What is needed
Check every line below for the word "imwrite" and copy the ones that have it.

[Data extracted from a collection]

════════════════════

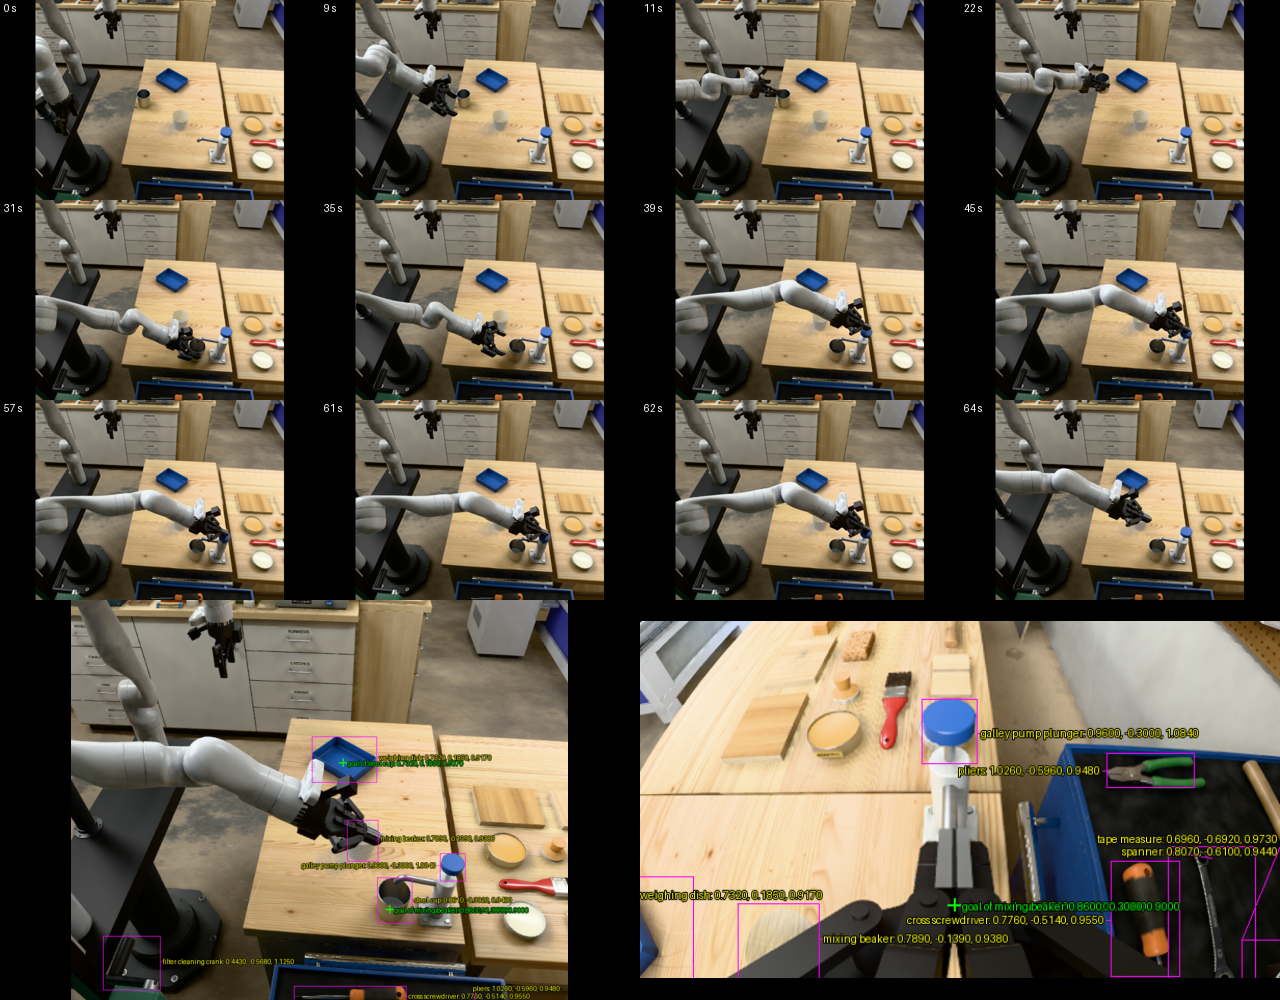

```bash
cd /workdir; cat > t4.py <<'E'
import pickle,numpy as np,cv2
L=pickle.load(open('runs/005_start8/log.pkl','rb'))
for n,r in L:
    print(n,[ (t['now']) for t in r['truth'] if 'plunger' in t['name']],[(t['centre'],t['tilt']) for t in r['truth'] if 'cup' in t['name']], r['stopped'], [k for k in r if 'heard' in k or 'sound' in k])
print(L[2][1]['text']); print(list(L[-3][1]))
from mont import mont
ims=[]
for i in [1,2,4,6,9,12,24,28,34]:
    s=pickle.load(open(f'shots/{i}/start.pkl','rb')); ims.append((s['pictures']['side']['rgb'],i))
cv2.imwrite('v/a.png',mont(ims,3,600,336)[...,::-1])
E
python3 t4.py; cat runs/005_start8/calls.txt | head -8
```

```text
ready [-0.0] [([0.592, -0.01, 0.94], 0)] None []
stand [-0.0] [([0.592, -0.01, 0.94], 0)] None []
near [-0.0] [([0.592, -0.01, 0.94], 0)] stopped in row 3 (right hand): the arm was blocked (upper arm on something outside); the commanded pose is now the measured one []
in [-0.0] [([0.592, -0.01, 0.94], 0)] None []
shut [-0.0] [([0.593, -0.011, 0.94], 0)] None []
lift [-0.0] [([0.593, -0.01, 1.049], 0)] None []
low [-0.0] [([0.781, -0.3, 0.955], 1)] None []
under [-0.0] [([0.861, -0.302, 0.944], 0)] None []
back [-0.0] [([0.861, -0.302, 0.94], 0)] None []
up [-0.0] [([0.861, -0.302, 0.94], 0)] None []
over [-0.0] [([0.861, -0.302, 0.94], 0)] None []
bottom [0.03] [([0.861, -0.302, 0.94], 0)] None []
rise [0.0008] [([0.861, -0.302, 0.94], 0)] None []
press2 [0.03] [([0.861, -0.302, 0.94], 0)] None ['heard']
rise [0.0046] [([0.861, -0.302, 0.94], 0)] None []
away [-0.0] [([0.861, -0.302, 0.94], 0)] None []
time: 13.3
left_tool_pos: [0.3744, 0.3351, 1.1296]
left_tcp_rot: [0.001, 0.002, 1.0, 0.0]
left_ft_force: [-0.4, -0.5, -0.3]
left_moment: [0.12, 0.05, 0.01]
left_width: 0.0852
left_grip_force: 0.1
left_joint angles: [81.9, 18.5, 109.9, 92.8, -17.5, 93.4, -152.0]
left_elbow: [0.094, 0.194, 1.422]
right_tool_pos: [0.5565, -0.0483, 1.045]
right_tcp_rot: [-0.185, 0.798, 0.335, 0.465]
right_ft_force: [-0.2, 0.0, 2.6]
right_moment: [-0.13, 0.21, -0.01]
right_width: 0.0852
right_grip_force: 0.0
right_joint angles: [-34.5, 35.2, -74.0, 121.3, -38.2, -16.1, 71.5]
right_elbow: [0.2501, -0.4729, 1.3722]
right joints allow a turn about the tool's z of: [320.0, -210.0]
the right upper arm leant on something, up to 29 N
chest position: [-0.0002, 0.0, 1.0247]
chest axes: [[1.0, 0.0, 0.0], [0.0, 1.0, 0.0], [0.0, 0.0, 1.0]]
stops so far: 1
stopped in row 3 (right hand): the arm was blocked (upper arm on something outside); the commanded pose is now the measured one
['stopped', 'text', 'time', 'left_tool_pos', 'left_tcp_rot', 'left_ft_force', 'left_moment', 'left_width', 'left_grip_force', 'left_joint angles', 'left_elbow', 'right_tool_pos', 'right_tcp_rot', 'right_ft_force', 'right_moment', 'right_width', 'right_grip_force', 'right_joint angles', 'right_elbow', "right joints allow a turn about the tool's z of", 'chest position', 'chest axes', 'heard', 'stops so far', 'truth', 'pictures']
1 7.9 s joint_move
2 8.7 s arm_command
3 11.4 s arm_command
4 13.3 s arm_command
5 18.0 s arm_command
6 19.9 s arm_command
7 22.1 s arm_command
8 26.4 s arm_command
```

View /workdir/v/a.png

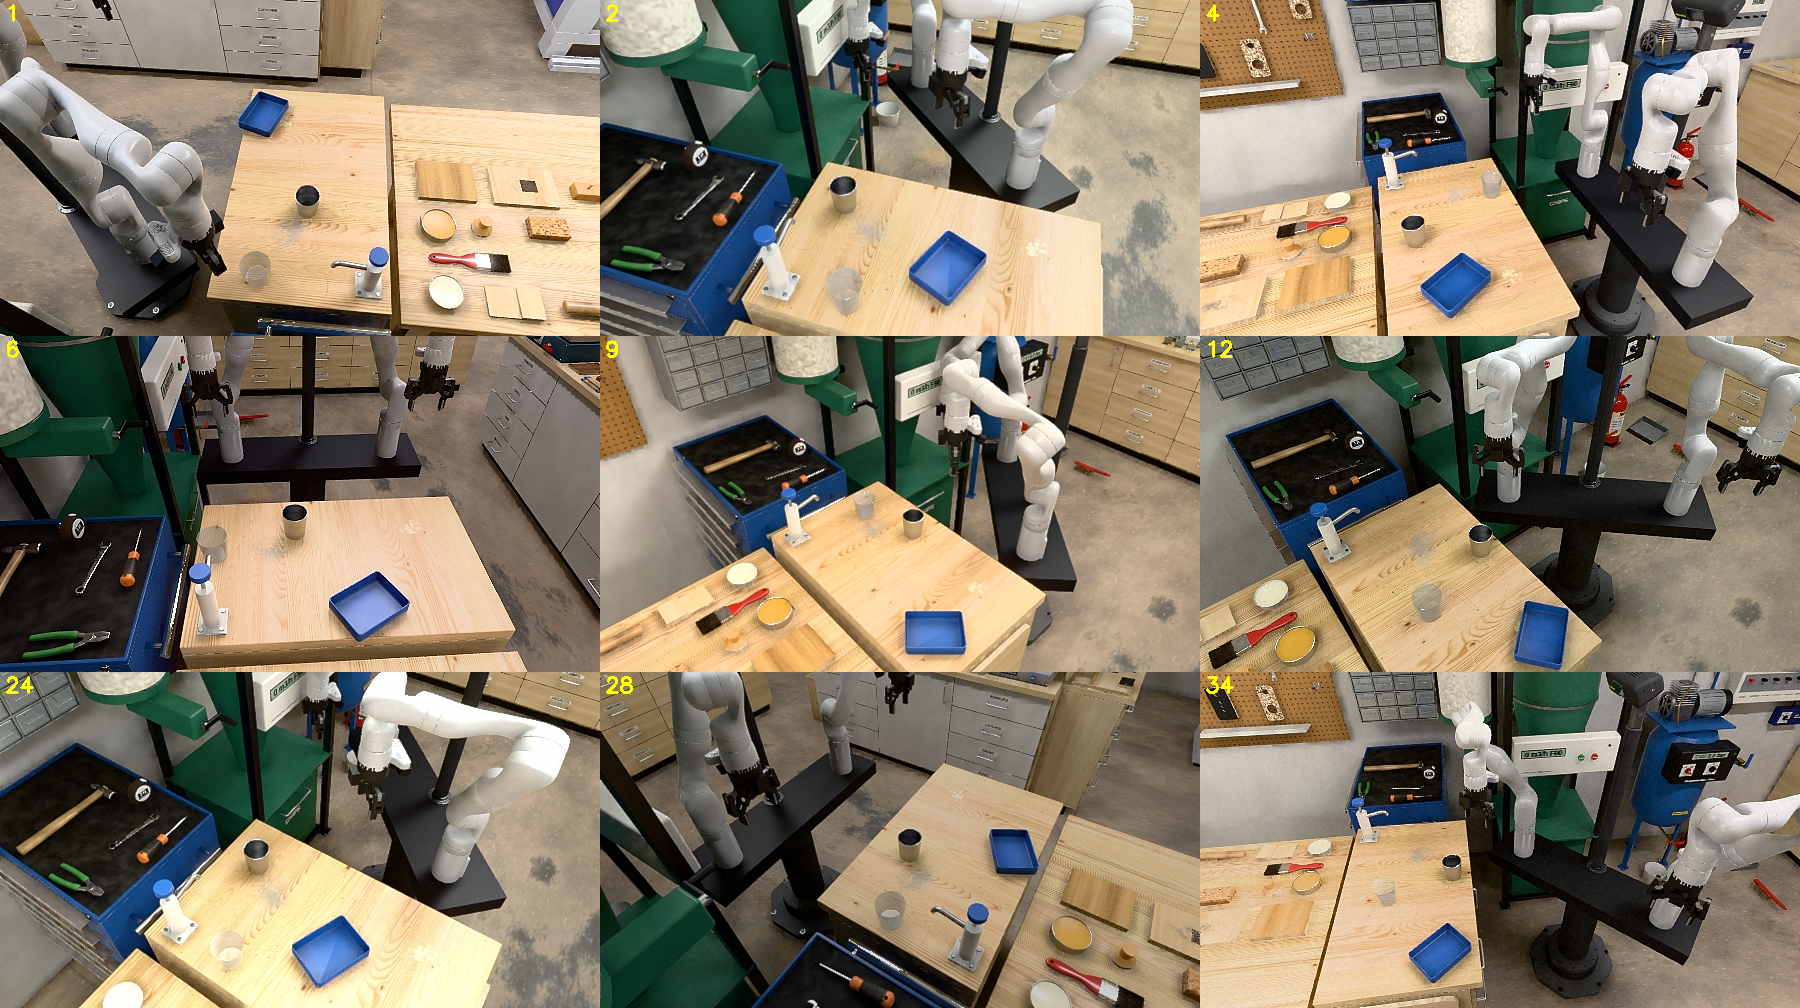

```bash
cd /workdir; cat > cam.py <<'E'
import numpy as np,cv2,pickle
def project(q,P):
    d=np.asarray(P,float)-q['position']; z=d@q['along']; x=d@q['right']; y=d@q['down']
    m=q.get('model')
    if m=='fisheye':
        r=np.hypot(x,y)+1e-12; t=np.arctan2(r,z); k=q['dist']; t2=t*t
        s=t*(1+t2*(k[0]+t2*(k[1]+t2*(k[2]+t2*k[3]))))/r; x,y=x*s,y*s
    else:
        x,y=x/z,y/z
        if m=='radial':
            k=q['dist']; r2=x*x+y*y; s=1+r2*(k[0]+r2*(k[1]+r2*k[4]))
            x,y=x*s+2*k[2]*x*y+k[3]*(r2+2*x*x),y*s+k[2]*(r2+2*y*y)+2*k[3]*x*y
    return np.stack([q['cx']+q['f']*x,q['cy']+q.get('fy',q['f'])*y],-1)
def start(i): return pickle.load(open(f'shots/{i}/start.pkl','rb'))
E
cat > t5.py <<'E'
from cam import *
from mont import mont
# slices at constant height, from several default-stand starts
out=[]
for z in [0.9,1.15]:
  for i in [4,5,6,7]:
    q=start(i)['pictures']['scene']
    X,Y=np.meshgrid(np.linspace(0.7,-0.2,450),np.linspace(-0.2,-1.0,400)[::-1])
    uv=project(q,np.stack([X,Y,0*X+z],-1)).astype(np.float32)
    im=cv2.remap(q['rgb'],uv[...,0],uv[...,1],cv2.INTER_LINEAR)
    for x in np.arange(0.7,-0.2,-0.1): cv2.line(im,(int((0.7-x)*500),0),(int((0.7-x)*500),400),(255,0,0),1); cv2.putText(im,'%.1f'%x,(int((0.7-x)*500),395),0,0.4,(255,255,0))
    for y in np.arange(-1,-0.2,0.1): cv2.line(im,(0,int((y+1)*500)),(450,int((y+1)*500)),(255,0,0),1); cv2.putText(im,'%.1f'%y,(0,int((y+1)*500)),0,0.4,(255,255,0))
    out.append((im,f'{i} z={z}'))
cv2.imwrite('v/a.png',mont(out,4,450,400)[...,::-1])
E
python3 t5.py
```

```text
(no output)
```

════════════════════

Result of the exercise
cv2.imwrite('v/a.png',mont(ims,3,600,336)[...,::-1])
cv2.imwrite('v/a.png',mont(out,4,450,400)[...,::-1])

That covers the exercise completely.